Am 27. März 1993 verübte die Rote Armee Fraktion einen Sprengstoffanschlag gegen die JVA Weiterstadt und beschädigte das gerade fertig gestellte Gefängnis so stark, dass es teilweise wieder abgerissen werden musste.
Die Justizvollzugsanstalt wurde neu aufgebaut und ist seit 1997 in Betrieb. Hier saß unter anderem der Immobilienunternehmer Jürgen Schneider in Untersuchungshaft.

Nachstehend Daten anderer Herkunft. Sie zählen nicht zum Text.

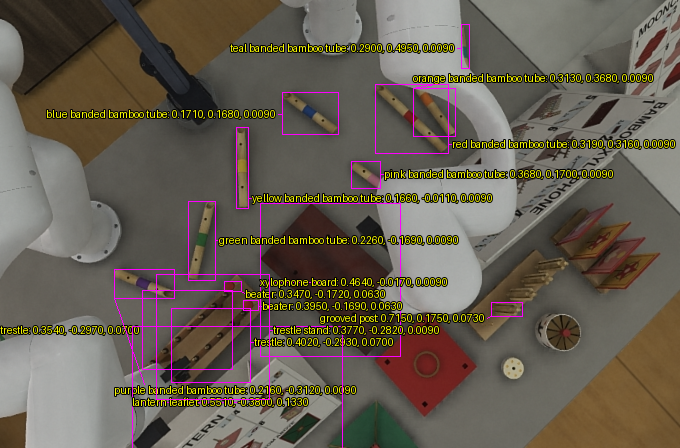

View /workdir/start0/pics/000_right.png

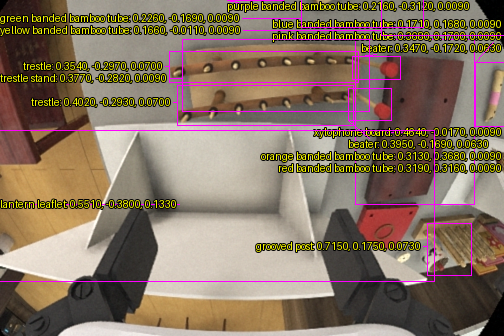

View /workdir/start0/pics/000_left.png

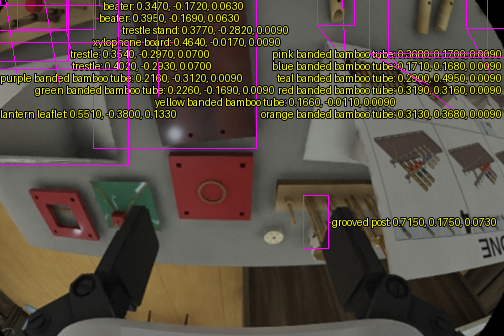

Seit dem 1. Oktober 2004 wird die Stadt Weiterstadt aus dem „Neuen Rathaus“ im Stadtteil Riedbahn, dem Gewerbegebiet der Stadt, regiert. Auch die Stadtverordnetenversammlung tagt hier im neuen Sitzungssaal.
Riedbahn
Riedbahn wird der Weiterstädter Gemarkungsbereich östlich der BAB Frankfurt-Darmstadt genannt. Seine Namensgebung ist auf die Eisenbahnstrecke von Darmstadt ins Hessische Ried zurückzuführen. Die erste Wohnbebauung entstand entlang der Darmstädter Straße jetzt Riedbahnstraße. Nach dem Zweiten Weltkrieg schufen sich in der Riedbahn viele Heimatvertriebene Wohnhäuser mit landwirtschaftlichen Nebenerwerbsstellen. Auf dem früheren Exerzierplatz wurde Anfang der sechziger Jahre mit der Erschließung des Industrie- und Gewerbegebietes begonnen. Die Riedbahn wurde am 26. Mai 1983 durch den Regierungspräsidenten in Darmstadt als offizieller Ortsteil benannt.
Politik
Stadtverordnetenversammlung
Die Kommunalwahl am 26. März 2006 lieferte folgendes Ergebnis:
| Parteien und Wählergemeinschaften | % 2006 | Sitze 2006 | % 2001 | Sitze 2001 | |
| CDU | Christlich Demokratische Union Deutschlands | 29,7 | 11 | 28,6 | 11 |
| SPD | Sozialdemokratische Partei Deutschlands | 39,7 | 15 | 38,1 | 14 |
| ALW | Alternative Liste Weiterstadt | 22,6 | 8 | 25,8 | 9 |
| FWW | Freie Wähler Weiterstadt e.V. | 8,0 | 3 | 7,5 | 3 |
| gesamt | 100,0 | 37 | 100,0 | 37 | |
| Wahlbeteiligung in % | 37,7 | 47,1 | |||
Gewerbe / Einzelhandel
Weiterstadt entwickelt sich in den letzten Jahren zu einem sehr beliebten Standort für Großmärkte. So hat das Einrichtungshaus Segmüller im Gewerbegebiet West mit 35.000qm eines seiner größten Standorte in Deutschland, daneben sind nahezu alle bekannten Großmarktketten mit Märkten vertreten. Für Herbst 2008 ist im Stadtteil Riedbahn die Eröffnung eines derzeit im Bau befindlichen Shopping Center (Investor Sonae Sierra) mit einer reinen Verkaufsfläche von 56.200 qm (ca. 170 Einzelgeschäfte) zzgl. ca. 6000qm Gastronomie- und Eventflächen vorgesehen.
Verkehr
Weiterstadt liegt verkehrsgünstig an der Autobahn A5 sowie an der Bundesstraße B42. Der Autobahnanschluss wird derzeit zu einem Vollkleeblatt ausgebaut. Ein Haltepunkt der Main-Rhein-Bahn (Wiesbaden–Darmstadt–Aschaffenburg) liegt am nordwestlichen Rand von Weiterstadt. Auch Braunshardt ist durch diesen Bahnhof erschlossen. Außerdem existieren (Schnell-)Busverbindungen nach Darmstadt, Erzhausen und Groß-Gerau durch die Buslinien 5506, 5513 und 5515. Die angesiedelten Großmärkte führen hauptsächlich an Wochenenden zu erheblichen Verkehrsaufkommen.